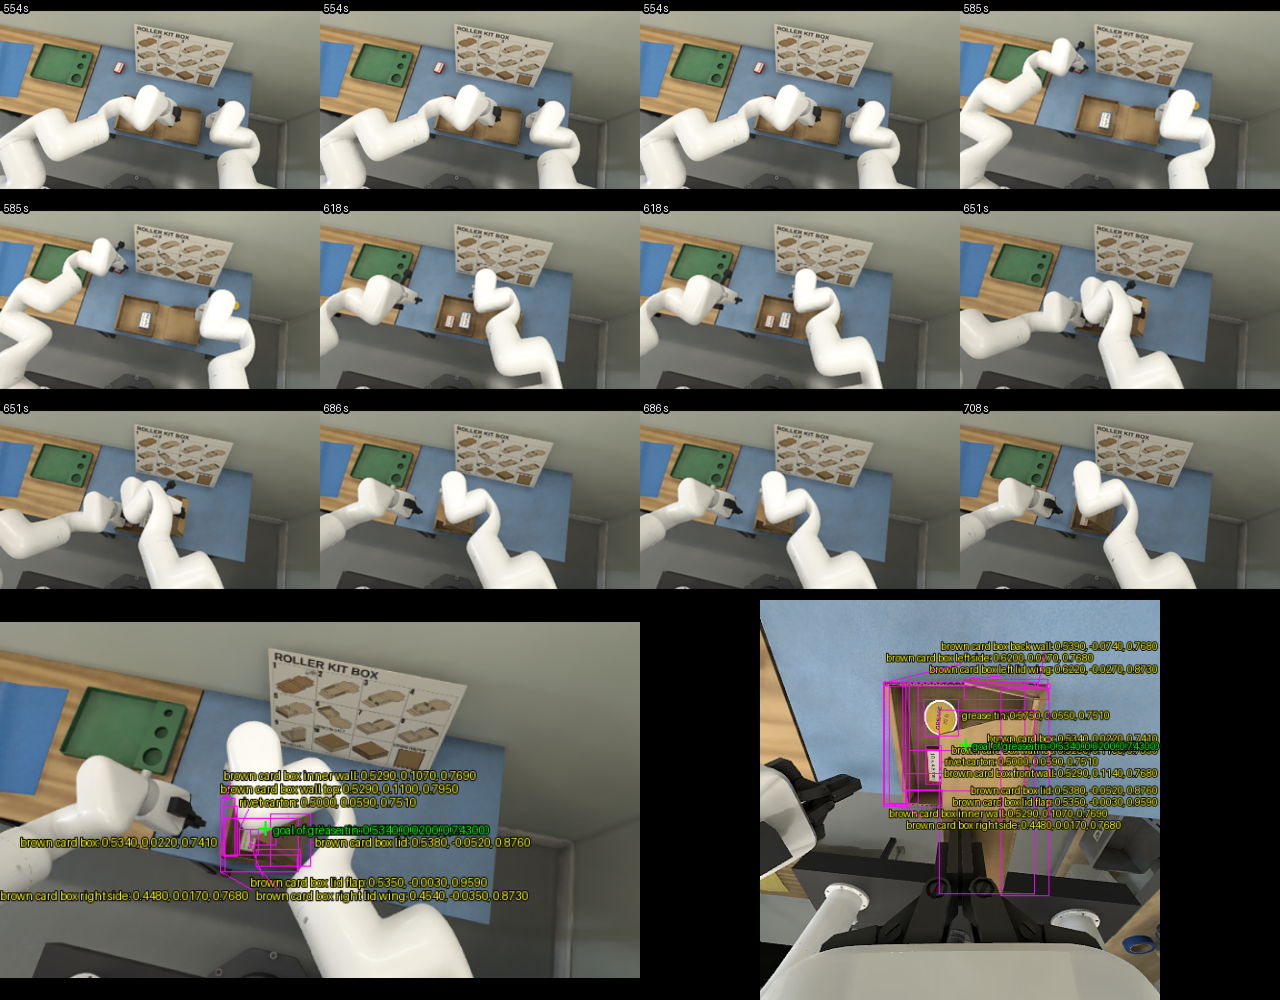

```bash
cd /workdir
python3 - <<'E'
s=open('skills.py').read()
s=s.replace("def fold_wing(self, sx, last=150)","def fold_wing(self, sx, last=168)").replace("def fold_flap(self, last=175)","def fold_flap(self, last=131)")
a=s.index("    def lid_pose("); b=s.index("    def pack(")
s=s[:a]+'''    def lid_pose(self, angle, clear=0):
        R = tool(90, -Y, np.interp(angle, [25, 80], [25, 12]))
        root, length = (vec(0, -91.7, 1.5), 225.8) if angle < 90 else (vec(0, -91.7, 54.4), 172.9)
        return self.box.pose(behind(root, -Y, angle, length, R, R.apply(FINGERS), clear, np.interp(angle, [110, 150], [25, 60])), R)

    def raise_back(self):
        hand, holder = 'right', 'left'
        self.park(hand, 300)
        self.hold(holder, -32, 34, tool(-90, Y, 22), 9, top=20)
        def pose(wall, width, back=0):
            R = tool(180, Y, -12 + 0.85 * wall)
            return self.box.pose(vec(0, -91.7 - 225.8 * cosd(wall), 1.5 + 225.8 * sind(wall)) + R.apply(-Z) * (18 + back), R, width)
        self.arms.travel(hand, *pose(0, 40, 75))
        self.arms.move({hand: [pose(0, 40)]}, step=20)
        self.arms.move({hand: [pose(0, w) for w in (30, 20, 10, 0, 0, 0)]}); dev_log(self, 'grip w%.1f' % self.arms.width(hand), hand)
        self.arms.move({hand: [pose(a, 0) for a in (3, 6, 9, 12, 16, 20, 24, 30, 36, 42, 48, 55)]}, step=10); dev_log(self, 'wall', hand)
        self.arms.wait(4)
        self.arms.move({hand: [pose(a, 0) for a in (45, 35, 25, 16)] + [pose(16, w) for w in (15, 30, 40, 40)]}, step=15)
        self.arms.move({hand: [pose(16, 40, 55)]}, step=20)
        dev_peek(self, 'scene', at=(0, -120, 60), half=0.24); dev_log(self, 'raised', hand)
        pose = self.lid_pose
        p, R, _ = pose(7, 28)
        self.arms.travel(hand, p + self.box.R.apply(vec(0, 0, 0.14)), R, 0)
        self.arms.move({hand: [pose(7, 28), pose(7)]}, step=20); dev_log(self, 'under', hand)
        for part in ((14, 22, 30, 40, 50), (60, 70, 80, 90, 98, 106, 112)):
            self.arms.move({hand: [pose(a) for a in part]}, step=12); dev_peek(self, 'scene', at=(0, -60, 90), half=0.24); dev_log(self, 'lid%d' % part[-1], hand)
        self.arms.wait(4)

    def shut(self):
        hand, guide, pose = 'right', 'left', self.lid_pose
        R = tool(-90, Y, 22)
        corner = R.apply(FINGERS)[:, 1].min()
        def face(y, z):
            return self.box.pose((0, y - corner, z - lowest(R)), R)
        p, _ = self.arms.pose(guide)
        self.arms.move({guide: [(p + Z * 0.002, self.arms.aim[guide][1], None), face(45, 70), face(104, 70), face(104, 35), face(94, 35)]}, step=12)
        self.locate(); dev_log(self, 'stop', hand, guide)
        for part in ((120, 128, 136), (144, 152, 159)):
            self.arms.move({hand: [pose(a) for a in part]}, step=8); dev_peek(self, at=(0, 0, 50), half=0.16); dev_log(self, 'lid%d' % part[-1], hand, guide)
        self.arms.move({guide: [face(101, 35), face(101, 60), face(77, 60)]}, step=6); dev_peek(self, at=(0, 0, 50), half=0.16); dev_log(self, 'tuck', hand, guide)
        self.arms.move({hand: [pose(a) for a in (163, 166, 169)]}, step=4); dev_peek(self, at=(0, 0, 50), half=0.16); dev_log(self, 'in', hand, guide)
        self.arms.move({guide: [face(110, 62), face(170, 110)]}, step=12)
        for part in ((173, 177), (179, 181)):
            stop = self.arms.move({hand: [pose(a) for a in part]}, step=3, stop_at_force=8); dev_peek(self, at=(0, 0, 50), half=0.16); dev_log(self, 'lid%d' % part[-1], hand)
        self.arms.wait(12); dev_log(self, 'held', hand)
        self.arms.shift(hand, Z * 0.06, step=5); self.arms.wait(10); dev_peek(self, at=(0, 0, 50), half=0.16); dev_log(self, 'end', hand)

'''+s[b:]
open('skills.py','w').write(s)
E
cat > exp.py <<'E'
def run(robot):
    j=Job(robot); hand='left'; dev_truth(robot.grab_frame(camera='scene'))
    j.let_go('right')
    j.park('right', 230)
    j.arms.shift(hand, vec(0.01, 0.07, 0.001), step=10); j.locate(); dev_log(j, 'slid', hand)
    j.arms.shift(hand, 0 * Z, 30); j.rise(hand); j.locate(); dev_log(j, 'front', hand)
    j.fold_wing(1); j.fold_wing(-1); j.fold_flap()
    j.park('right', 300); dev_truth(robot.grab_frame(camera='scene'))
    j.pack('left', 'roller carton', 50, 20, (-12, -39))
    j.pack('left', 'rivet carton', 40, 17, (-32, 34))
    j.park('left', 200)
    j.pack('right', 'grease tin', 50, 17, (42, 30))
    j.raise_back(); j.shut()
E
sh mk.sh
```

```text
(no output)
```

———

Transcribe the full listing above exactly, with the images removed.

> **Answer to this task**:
```bash
cd /workdir
python3 - <<'E'
s=open('skills.py').read()
s=s.replace("def fold_wing(self, sx, last=150)","def fold_wing(self, sx, last=168)").replace("def fold_flap(self, last=175)","def fold_flap(self, last=131)")
a=s.index("    def lid_pose("); b=s.index("    def pack(")
s=s[:a]+'''    def lid_pose(self, angle, clear=0):
        R = tool(90, -Y, np.interp(angle, [25, 80], [25, 12]))
        root, length = (vec(0, -91.7, 1.5), 225.8) if angle < 90 else (vec(0, -91.7, 54.4), 172.9)
        return self.box.pose(behind(root, -Y, angle, length, R, R.apply(FINGERS), clear, np.interp(angle, [110, 150], [25, 60])), R)

    def raise_back(self):
        hand, holder = 'right', 'left'
        self.park(hand, 300)
        self.hold(holder, -32, 34, tool(-90, Y, 22), 9, top=20)
        def pose(wall, width, back=0):
            R = tool(180, Y, -12 + 0.85 * wall)
            return self.box.pose(vec(0, -91.7 - 225.8 * cosd(wall), 1.5 + 225.8 * sind(wall)) + R.apply(-Z) * (18 + back), R, width)
        self.arms.travel(hand, *pose(0, 40, 75))
        self.arms.move({hand: [pose(0, 40)]}, step=20)
        self.arms.move({hand: [pose(0, w) for w in (30, 20, 10, 0, 0, 0)]}); dev_log(self, 'grip w%.1f' % self.arms.width(hand), hand)
        self.arms.move({hand: [pose(a, 0) for a in (3, 6, 9, 12, 16, 20, 24, 30, 36, 42, 48, 55)]}, step=10); dev_log(self, 'wall', hand)
        self.arms.wait(4)
        self.arms.move({hand: [pose(a, 0) for a in (45, 35, 25, 16)] + [pose(16, w) for w in (15, 30, 40, 40)]}, step=15)
        self.arms.move({hand: [pose(16, 40, 55)]}, step=20)
        dev_peek(self, 'scene', at=(0, -120, 60), half=0.24); dev_log(self, 'raised', hand)
        pose = self.lid_pose
        p, R, _ = pose(7, 28)
        self.arms.travel(hand, p + self.box.R.apply(vec(0, 0, 0.14)), R, 0)
        self.arms.move({hand: [pose(7, 28), pose(7)]}, step=20); dev_log(self, 'under', hand)
        for part in ((14, 22, 30, 40, 50), (60, 70, 80, 90, 98, 106, 112)):
            self.arms.move({hand: [pose(a) for a in part]}, step=12); dev_peek(self, 'scene', at=(0, -60, 90), half=0.24); dev_log(self, 'lid%d' % part[-1], hand)
        self.arms.wait(4)

    def shut(self):
        hand, guide, pose = 'right', 'left', self.lid_pose
        R = tool(-90, Y, 22)
        corner = R.apply(FINGERS)[:, 1].min()
        def face(y, z):
            return self.box.pose((0, y - corner, z - lowest(R)), R)
        p, _ = self.arms.pose(guide)
        self.arms.move({guide: [(p + Z * 0.002, self.arms.aim[guide][1], None), face(45, 70), face(104, 70), face(104, 35), face(94, 35)]}, step=12)
        self.locate(); dev_log(self, 'stop', hand, guide)
        for part in ((120, 128, 136), (144, 152, 159)):
            self.arms.move({hand: [pose(a) for a in part]}, step=8); dev_peek(self, at=(0, 0, 50), half=0.16); dev_log(self, 'lid%d' % part[-1], hand, guide)
        self.arms.move({guide: [face(101, 35), face(101, 60), face(77, 60)]}, step=6); dev_peek(self, at=(0, 0, 50), half=0.16); dev_log(self, 'tuck', hand, guide)
        self.arms.move({hand: [pose(a) for a in (163, 166, 169)]}, step=4); dev_peek(self, at=(0, 0, 50), half=0.16); dev_log(self, 'in', hand, guide)
        self.arms.move({guide: [face(110, 62), face(170, 110)]}, step=12)
        for part in ((173, 177), (179, 181)):
            stop = self.arms.move({hand: [pose(a) for a in part]}, step=3, stop_at_force=8); dev_peek(self, at=(0, 0, 50), half=0.16); dev_log(self, 'lid%d' % part[-1], hand)
        self.arms.wait(12); dev_log(self, 'held', hand)
        self.arms.shift(hand, Z * 0.06, step=5); self.arms.wait(10); dev_peek(self, at=(0, 0, 50), half=0.16); dev_log(self, 'end', hand)

'''+s[b:]
open('skills.py','w').write(s)
E
cat > exp.py <<'E'
def run(robot):
    j=Job(robot); hand='left'; dev_truth(robot.grab_frame(camera='scene'))
    j.let_go('right')
    j.park('right', 230)
    j.arms.shift(hand, vec(0.01, 0.07, 0.001), step=10); j.locate(); dev_log(j, 'slid', hand)
    j.arms.shift(hand, 0 * Z, 30); j.rise(hand); j.locate(); dev_log(j, 'front', hand)
    j.fold_wing(1); j.fold_wing(-1); j.fold_flap()
    j.park('right', 300); dev_truth(robot.grab_frame(camera='scene'))
    j.pack('left', 'roller carton', 50, 20, (-12, -39))
    j.pack('left', 'rivet carton', 40, 17, (-32, 34))
    j.park('left', 200)
    j.pack('right', 'grease tin', 50, 17, (42, 30))
    j.raise_back(); j.shut()
E
sh mk.sh
```

```text
(no output)
```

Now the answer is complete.